What are inversions in chromosomes?

Inversions can be pericentric (involving the centromere) or paracentric (not involving the centromere). They are usually balanced and do not cause clinical problems in carriers. Inversions typically result in a change in the banding pattern of the chromosome and can be identified by karyotype analysis.

What are ring chromosomes?

A ring chromosome forms when a chromosome loses genetic material at its terminal portions, with the ends fusing to form a ring-like structure.

What is uniparental disomy?

Uniparental disomy is the inheritance of both chromosomes from the same parent, for example, chromosomes 15 as seen in Prader-Willi and Angelman syndromes. It may occur via a trisomy rescue mechanism, where non-disjunction during gamete formation results in a trisomic fertilization, and the zygote corrects this by ejecting one of the excess chromosomes. It can also happen if a fertilized embryo is monosomic, resulting in a single chromosome being duplicated to recreate the diploid state.

What are isochromosomes?

Isochromosomes occur when there is a loss of one arm of a chromosome and a duplication of the other arm. For instance, in females with Turner Syndrome, the long arms of the X-chromosome join to form an isochromosome. This typically results in chromosomal and gene dosage imbalance, and isochromosomes of autosomes are usually lethal, although they may be tolerated if present in a mosaic form.
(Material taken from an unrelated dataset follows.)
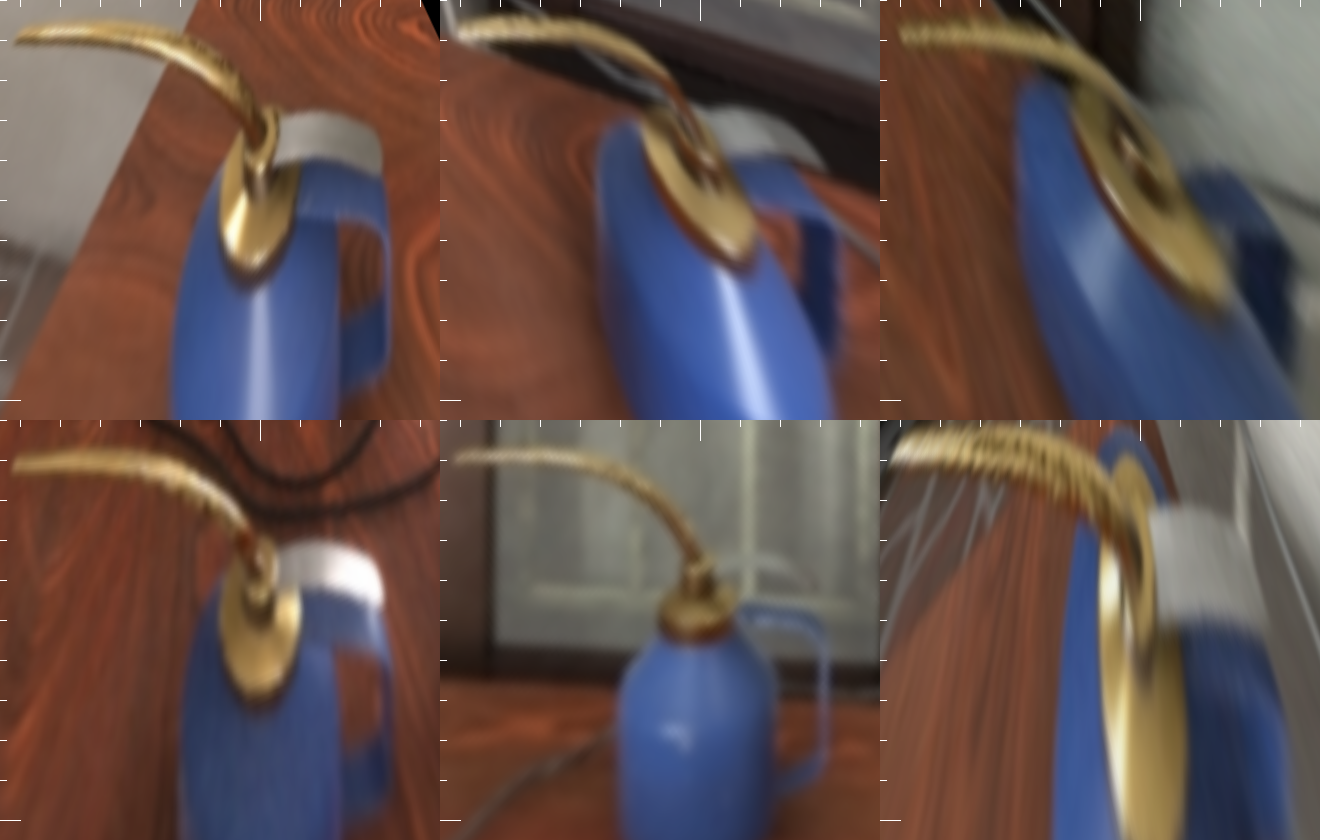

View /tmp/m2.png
What is Karyotype analysis?

Karyotype analysis is a cytogenetic test analyzed by microscopy that identifies relatively large chromosomal alterations. The banding pattern must be altered to detect deletions, duplications, inversions, translocations, and other abnormalities. It can typically visualize deletions larger than 5 Mb, while smaller deletions that are not visible are known as microdeletions.

What is FISH (Fluorescence In Situ Hybridization)?

FISH uses large probes (0.1 Mb or bigger) to detect chromosomal aberrations, including deletions, translocations, and gene amplifications, which is significant in cancer characterization. FISH provides a higher resolution than G-banded karyotypes, allowing for the detection of many microdeletions as long as they are larger than the probe being used.

What is Microarray CGH (Comparative Genomic Hybridization)?

Microarray CGH involves mixing patient DNA with normal control DNA, both labeled with different fluorescent dyes. This high-density method uses nearly a million probes, allowing for the detection of deletion or duplication mutations at a resolution far greater than conventional karyotype analysis. Each spot on the array corresponds to a specific position in the genome, enabling comprehensive analysis of chromosomal variations.